板長として店を任されるようになっても、あの二週間の「格安弁当」の味に勝てているのか、時々不安になる。けれど、先月店に来てくれた二人の笑顔が、その答えをくれたような気がした。
俺は使い慣れたスマートフォンを手に取った。
老舗の板場では包丁が相棒だが、休日の自分にとっては、この小さな画面が物語を紡ぐための大切な道具だ。
カクヨムのアプリを開くと、連載中の猫の物語に新しい感想が届いていた。
『【テミスの審判は🐾朝食の香りに混じって】読みました! お猫様の愛らしさと、漂ってくるような朝食の香りに、今朝はとても幸せな気分になれました。月影さんの描く優しさが大好きです。次回の作品も待っています!』
画面に踊る温かい言葉に、口元が自然と緩む。
板場で鰻を焼き、客の腹を満たすことも、こうしてスマートフォンで言葉を綴り、誰かの心を温めることも、実は同じことなのかもしれない。

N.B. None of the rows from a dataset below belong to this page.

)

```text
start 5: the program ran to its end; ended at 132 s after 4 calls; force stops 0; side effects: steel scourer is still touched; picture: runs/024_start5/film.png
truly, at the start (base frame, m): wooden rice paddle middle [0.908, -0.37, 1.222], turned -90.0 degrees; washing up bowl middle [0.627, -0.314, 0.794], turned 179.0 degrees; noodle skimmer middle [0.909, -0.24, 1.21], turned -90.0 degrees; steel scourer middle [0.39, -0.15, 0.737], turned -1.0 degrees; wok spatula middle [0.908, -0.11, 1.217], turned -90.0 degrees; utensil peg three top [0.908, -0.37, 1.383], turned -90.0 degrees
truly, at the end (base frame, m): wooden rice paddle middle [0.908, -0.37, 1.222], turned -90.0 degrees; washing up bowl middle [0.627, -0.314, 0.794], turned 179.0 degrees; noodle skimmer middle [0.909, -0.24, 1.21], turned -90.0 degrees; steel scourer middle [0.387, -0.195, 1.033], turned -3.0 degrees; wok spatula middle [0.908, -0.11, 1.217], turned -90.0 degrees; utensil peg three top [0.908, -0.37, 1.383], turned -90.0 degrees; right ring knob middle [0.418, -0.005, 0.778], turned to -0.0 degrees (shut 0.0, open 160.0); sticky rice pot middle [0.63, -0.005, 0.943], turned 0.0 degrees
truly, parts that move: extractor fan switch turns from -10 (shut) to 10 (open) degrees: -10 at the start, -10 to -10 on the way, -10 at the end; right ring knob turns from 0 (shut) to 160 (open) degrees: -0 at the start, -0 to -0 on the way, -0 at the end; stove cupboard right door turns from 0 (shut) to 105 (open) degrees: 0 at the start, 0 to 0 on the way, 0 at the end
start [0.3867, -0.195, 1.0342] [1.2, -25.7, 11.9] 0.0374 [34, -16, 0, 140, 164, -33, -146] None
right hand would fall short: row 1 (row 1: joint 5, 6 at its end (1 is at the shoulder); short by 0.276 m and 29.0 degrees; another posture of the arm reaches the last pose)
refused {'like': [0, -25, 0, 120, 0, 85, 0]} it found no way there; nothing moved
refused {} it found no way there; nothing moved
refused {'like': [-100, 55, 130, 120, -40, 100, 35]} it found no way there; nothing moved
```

英雄さんから受け取った「焼き」の火は、形を変えて、今の俺の指先にも宿っているのだ。
窓の外を見れば、陽は少し傾き、街路樹の影が長く伸びている。
十五年前のあの日、絶望の中で見上げた星空はあんなに冷たかったのに、今の窓越しに見える景色は、どこまでも穏やかで、平和だ。
不透明な未来や、解決しない問題は山積みかもしれない。けれど、俺にできるのは、明日も板場に立って最高の鰻を焼き、休日はこうして猫たちが駆けるような優しい物語を書き続けることだけだ。
俺はスマートフォンの画面をタップし、書きかけの新作プロット――あの日、職人としての誇りを教わった記憶――を呼び出す。
一文字ずつ、大切に。
新しい物語の、最初の一行目を打ち込む。
『あの日の空は、驚くほど澄んでいた。』
フリック入力の微かな振動が、指先を通じて心に響く。
十五年目の三月十一日。
俺の、そして街の日常は、これからも続いていく。